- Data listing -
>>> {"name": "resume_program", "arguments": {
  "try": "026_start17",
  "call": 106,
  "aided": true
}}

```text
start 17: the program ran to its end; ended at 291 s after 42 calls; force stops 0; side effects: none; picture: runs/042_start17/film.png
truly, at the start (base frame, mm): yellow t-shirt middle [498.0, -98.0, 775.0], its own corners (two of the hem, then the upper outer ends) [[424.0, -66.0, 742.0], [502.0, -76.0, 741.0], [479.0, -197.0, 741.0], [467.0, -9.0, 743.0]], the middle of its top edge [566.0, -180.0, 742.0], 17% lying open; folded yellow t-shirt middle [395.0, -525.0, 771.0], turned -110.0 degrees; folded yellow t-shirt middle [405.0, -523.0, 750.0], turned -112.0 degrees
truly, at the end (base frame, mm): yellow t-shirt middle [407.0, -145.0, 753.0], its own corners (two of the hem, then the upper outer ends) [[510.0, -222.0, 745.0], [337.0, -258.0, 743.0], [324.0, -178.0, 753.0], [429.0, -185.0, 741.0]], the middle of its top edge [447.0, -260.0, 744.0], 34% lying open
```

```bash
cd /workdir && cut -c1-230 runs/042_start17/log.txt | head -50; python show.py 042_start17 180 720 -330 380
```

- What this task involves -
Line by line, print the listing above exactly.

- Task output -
>>> {"name": "resume_program", "arguments": {
  "try": "026_start17",
  "call": 106,
  "aided": true
}}

```text
start 17: the program ran to its end; ended at 291 s after 42 calls; force stops 0; side effects: none; picture: runs/042_start17/film.png
truly, at the start (base frame, mm): yellow t-shirt middle [498.0, -98.0, 775.0], its own corners (two of the hem, then the upper outer ends) [[424.0, -66.0, 742.0], [502.0, -76.0, 741.0], [479.0, -197.0, 741.0], [467.0, -9.0, 743.0]], the middle of its top edge [566.0, -180.0, 742.0], 17% lying open; folded yellow t-shirt middle [395.0, -525.0, 771.0], turned -110.0 degrees; folded yellow t-shirt middle [405.0, -523.0, 750.0], turned -112.0 degrees
truly, at the end (base frame, mm): yellow t-shirt middle [407.0, -145.0, 753.0], its own corners (two of the hem, then the upper outer ends) [[510.0, -222.0, 745.0], [337.0, -258.0, 743.0], [324.0, -178.0, 753.0], [429.0, -185.0, 741.0]], the middle of its top edge [447.0, -260.0, 744.0], 34% lying open
```

```bash
cd /workdir && cut -c1-230 runs/042_start17/log.txt | head -50; python show.py 042_start17 180 720 -330 380
```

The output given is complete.